完全に追い返されるわけではなさそうだ、と分かったから。
ましてや朝から殆ど食べ物を口にしていないのもあって、
断られたらと思えば飲食店周辺を練り歩く事になるからだ。
「ああ、そういう事なら。
良いのよ……手の込んだものじゃなくて大丈夫。
寧ろ寝る前になってしまうから、簡単なもので構わないわ。」
遠慮がちに笑みを浮かべながら、中へ足を踏み入れた。
路地裏の空気とは違って、店内の方が夜風が無い分暖かい。
今日は殆ど歩き回っていた事もあって、腰を落ち着けられるのは有難い。
カウンター席に促されれば、衣服の裾を軽く払ってスツールに座り込んだ。
「う~ん……スープとか、あるかしら。
そうじゃなければ、何かサンドした軽食でも。…あとは食前酒になるものくらい?」
言いながら彼のいる方へ眼差しを向ける。
傍らグラスに触れる手つき、内装の様子、手ずれを感じさせるテーブル等。
料理人というよりかは、長く店をしてきただろう様子が伺えた。
「急に押しかけてごめんなさいね。納品が忙しくってずっと食べてなかったのよ。」
■アードルフ > 彼女が店へと入った事で扉が閉まりカウベルがまたカラコロと音を奏でる。

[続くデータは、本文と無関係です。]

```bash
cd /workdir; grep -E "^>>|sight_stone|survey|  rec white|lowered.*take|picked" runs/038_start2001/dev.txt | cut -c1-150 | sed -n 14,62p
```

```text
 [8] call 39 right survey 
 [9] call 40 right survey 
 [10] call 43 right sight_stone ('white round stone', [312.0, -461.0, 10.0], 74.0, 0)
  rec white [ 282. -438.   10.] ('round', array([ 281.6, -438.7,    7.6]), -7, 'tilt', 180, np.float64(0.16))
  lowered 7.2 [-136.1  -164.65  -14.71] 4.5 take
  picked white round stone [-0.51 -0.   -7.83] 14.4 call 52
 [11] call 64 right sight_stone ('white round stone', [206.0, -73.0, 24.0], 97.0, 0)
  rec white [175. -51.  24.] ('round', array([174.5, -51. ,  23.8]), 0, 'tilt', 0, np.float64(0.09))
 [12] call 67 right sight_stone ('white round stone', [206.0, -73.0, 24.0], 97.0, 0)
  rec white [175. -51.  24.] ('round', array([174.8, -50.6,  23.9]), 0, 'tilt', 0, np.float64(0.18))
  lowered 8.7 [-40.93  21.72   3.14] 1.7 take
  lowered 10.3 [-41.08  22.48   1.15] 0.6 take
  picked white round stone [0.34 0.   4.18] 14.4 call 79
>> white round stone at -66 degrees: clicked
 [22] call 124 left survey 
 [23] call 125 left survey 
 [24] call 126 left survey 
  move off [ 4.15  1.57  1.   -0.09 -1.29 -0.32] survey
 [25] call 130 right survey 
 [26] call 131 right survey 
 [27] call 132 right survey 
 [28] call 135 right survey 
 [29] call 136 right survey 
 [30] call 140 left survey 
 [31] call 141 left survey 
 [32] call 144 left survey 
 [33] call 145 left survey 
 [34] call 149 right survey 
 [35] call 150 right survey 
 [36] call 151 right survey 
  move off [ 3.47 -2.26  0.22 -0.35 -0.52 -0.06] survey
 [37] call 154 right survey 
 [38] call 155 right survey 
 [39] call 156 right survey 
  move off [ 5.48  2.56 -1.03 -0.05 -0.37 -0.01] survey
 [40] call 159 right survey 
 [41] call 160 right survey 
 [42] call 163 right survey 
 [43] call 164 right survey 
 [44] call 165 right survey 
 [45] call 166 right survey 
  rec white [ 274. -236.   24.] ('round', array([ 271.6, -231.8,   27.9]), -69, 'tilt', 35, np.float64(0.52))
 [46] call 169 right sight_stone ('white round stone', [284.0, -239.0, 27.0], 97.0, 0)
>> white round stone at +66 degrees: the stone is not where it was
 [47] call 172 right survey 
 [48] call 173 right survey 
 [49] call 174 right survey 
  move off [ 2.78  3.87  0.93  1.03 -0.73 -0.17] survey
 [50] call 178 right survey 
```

スツールへと腰を下ろした彼女からの注文に、暫く考え込んだのは長旅から戻ったが故に、本当に何も用意がないからで……。
カウンターの背に並ぶ酒を眺めながら暫く思案する様子を。
「そうなぁ、スープってのは難しいんだが……とりあえず。」
小さな鍋を取り出すと注ぐのは濃い赤色も鮮やかな葡萄酒。
そこへ香り付けの柑橘リキュールや香辛料を網に入れて、ゆっくりと火をかけてゆく。
立ち上る香りは、甘くもスパイスのパンチの効いたもの。
背嚢の中から硬パンを取り出してはスライスをし、野菜の酢漬けとチーズを挟んだサンドイッチを、手早く仕上げれば
「2杯目はもう少し真面なものを作るから、まぁこれで身体あっためてくれ。」
そう、寝る前と言う話であれば、ずっと食べていないとはいえ量は加減すべきだろうと、
少し薄く仕上げたサンドイッチとホットワインを目の前へと。
「なぁに、忙しい程仕事があるってのは羨ましい限りだ。
それに、まだ残る寒さにその恰好は辛いだろーに。魔術師ってのも因果なもんだね。」
知人にも居る魔術師は、魔術以外に頓着しない。それは服装も、食べ物もであったから幾分偏見が交じってはいるが。
それでも、魔装具等を売るならば格好も大事であることは理解できるので、ただただ労うように。